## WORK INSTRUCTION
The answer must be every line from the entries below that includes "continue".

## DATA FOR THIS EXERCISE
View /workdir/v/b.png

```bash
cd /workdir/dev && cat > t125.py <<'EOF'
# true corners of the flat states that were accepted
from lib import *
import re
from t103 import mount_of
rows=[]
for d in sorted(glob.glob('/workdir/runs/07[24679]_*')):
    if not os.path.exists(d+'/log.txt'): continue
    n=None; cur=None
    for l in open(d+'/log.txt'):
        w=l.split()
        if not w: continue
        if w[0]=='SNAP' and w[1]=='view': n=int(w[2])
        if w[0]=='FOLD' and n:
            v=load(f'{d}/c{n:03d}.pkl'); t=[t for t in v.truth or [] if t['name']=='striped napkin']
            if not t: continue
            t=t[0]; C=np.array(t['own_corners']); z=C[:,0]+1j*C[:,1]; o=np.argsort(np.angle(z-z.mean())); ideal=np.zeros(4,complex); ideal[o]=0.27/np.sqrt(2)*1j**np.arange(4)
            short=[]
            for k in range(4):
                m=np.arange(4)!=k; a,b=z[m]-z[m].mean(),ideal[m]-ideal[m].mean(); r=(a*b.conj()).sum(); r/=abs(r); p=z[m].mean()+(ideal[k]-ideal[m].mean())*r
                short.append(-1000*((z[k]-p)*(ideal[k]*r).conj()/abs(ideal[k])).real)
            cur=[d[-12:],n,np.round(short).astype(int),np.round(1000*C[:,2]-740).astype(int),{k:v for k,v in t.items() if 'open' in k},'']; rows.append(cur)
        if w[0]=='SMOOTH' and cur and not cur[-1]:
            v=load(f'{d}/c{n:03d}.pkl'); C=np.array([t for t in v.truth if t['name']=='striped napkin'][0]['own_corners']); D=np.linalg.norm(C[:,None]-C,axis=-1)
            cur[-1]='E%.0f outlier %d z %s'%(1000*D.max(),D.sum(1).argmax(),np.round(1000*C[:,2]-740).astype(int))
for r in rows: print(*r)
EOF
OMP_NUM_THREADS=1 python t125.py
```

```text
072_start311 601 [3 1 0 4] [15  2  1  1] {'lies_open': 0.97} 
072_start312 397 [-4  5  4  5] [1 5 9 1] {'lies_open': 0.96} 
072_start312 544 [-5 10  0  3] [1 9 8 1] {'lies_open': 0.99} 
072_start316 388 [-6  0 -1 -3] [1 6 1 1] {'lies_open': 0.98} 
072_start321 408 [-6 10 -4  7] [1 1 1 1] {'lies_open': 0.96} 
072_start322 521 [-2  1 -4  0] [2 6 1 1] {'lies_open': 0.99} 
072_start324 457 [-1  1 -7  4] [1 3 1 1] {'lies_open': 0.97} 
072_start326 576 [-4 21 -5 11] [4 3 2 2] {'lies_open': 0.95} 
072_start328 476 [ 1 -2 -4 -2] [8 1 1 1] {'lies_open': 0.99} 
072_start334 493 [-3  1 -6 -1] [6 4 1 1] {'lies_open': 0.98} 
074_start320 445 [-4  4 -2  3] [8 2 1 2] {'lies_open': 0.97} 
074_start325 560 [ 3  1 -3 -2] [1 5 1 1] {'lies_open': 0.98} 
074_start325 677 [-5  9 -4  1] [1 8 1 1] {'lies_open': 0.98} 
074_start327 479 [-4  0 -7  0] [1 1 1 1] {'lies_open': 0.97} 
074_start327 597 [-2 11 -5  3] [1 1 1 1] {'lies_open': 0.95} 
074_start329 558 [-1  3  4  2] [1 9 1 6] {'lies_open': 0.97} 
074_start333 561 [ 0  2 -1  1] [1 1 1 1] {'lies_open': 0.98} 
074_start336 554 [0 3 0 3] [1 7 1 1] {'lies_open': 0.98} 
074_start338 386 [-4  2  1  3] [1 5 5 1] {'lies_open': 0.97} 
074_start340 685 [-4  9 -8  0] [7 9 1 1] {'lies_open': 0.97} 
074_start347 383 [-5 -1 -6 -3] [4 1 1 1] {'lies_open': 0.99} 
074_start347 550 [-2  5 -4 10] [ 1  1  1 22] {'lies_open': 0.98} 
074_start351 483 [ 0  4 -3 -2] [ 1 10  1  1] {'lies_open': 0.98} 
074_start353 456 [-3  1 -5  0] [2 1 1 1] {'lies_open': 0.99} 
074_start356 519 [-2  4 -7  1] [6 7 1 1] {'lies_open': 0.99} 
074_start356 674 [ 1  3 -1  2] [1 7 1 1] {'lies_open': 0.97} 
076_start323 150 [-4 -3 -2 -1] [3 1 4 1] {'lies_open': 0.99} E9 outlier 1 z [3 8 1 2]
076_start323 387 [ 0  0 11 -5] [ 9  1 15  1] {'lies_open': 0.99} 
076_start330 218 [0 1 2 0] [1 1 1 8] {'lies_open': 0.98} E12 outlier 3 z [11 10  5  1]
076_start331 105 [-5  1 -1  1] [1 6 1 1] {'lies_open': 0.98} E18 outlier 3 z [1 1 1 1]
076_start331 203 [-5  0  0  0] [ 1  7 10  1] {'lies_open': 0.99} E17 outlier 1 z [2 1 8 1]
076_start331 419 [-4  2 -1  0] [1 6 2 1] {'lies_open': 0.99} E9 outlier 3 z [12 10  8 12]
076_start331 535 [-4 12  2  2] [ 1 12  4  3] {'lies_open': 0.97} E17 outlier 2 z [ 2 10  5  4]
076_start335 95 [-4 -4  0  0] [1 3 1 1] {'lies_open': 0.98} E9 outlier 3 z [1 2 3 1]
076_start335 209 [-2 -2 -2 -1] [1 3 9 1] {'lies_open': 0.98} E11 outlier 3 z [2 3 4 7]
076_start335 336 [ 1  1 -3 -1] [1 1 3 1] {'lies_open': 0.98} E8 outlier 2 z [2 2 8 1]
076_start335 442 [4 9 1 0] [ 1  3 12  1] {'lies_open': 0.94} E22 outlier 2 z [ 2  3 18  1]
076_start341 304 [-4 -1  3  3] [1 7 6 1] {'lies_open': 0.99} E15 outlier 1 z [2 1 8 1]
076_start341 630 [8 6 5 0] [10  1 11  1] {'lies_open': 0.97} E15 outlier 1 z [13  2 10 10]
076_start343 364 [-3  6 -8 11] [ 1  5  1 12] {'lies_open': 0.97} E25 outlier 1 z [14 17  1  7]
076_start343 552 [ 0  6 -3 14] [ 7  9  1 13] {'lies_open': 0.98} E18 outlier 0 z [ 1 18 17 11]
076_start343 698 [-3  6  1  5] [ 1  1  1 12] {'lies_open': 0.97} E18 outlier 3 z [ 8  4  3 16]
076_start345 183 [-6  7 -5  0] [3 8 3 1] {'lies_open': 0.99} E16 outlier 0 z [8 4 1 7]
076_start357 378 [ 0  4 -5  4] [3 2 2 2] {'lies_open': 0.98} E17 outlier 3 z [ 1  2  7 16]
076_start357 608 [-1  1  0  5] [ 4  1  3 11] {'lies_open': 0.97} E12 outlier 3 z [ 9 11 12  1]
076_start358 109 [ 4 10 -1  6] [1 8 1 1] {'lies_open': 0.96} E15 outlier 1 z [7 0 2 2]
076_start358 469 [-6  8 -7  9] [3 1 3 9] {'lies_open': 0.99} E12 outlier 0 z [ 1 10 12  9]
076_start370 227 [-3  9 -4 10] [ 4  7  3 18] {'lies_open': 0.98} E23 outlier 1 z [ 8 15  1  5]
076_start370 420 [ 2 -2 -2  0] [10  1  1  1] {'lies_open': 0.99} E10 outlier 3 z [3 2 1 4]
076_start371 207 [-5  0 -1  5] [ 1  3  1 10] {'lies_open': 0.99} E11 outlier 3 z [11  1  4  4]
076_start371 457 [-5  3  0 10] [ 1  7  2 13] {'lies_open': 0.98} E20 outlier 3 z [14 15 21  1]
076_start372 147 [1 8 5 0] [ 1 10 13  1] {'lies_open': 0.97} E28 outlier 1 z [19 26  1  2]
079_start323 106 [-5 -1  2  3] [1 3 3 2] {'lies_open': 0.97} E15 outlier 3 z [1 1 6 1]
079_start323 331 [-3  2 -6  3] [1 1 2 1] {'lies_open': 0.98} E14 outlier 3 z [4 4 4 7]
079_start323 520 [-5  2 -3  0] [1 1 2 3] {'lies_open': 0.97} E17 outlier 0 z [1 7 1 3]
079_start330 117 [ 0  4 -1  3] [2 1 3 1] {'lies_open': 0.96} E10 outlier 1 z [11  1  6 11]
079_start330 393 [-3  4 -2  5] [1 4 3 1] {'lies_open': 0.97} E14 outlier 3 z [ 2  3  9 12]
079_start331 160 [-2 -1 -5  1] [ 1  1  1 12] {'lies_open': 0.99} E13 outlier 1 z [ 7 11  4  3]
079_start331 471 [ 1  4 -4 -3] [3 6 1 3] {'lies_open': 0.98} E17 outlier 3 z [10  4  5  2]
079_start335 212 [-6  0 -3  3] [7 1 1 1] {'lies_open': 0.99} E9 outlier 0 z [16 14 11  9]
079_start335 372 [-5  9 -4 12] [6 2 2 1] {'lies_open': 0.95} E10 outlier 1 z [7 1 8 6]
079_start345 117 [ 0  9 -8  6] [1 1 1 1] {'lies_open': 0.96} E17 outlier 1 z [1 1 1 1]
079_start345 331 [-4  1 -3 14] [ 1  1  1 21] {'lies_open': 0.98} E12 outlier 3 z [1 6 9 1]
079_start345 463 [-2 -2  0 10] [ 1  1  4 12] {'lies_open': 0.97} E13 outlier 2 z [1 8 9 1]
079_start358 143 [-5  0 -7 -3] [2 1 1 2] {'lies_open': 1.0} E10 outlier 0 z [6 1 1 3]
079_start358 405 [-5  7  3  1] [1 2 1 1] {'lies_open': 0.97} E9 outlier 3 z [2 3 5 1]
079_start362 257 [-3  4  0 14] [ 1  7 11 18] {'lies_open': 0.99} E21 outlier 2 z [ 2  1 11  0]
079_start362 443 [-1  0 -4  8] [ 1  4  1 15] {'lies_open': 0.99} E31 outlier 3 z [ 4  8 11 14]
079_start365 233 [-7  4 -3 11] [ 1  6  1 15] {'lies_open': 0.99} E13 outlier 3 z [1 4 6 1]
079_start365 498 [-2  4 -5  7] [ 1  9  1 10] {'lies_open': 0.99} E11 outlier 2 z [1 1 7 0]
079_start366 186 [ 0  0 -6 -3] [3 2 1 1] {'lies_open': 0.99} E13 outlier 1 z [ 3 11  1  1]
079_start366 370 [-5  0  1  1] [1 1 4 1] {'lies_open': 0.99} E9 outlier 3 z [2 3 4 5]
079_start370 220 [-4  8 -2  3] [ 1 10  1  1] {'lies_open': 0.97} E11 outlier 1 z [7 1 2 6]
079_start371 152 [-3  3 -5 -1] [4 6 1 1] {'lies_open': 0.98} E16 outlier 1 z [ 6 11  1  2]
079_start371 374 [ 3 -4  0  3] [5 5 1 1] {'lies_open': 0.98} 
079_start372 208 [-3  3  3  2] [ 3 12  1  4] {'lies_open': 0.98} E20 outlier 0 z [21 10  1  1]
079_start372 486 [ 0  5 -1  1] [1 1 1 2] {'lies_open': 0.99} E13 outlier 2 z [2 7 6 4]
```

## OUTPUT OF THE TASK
    if not os.path.exists(d+'/log.txt'): continue
        if not w: continue
            if not t: continue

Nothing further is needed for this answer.